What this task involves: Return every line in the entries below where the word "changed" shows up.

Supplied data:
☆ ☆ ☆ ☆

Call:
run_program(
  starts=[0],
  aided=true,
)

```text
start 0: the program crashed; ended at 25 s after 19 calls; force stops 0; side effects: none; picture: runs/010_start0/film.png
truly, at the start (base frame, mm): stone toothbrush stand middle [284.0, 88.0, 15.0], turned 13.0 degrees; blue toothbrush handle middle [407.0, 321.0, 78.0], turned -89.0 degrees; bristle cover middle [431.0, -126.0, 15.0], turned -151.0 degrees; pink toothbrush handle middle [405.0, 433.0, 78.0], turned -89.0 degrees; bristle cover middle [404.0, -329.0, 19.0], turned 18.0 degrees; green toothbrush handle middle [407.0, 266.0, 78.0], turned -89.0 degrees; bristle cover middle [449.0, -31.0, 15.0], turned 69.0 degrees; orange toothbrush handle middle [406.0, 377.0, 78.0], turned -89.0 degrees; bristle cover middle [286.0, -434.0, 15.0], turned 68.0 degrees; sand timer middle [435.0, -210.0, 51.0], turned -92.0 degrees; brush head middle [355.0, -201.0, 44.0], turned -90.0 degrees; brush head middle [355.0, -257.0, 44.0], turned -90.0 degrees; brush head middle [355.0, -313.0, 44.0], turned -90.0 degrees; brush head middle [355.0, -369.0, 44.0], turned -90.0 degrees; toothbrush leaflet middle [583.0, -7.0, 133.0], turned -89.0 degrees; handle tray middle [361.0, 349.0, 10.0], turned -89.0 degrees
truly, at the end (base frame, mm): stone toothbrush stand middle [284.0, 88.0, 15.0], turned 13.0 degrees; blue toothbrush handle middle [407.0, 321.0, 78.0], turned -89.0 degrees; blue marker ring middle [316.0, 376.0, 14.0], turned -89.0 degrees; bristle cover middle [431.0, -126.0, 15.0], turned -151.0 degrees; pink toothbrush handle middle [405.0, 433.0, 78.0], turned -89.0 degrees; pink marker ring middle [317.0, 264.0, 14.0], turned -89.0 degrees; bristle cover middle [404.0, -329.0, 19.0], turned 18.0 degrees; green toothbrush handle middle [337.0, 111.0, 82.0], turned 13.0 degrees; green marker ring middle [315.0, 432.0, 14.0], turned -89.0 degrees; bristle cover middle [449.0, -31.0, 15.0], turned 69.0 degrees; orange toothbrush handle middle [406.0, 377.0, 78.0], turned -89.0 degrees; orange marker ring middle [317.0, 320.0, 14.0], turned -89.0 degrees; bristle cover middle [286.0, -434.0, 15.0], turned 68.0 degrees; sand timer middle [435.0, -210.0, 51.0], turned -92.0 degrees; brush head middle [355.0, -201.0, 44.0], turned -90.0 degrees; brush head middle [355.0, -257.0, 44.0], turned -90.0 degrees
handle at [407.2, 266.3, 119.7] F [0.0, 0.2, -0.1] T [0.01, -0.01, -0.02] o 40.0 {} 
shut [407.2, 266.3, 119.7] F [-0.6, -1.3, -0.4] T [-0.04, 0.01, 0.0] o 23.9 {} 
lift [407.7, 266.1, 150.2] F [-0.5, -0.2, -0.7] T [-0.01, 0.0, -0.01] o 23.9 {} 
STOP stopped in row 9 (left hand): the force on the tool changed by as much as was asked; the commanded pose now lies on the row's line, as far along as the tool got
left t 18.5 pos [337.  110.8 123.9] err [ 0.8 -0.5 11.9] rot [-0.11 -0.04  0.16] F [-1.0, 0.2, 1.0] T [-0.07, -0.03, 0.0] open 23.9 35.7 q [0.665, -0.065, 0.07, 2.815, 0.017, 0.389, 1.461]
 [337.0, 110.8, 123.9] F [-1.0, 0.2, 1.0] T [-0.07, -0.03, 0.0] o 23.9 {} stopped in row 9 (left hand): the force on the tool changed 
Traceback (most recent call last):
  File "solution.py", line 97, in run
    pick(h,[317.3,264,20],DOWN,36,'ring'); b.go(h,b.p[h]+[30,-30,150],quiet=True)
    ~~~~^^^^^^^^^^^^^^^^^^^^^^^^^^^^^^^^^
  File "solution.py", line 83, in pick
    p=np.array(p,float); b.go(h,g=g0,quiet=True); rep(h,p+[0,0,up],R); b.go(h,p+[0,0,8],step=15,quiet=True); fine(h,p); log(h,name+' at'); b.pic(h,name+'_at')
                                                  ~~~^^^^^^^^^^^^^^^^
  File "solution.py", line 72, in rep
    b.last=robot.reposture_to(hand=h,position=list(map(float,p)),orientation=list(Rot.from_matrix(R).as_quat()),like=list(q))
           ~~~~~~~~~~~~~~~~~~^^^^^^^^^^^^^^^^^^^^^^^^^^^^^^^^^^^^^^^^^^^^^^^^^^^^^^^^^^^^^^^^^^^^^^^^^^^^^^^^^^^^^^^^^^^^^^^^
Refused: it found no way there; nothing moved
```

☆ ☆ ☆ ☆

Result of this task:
STOP stopped in row 9 (left hand): the force on the tool changed by as much as was asked; the commanded pose now lies on the row's line, as far along as the tool got
 [337.0, 110.8, 123.9] F [-1.0, 0.2, 1.0] T [-0.07, -0.03, 0.0] o 23.9 {} stopped in row 9 (left hand): the force on the tool changed 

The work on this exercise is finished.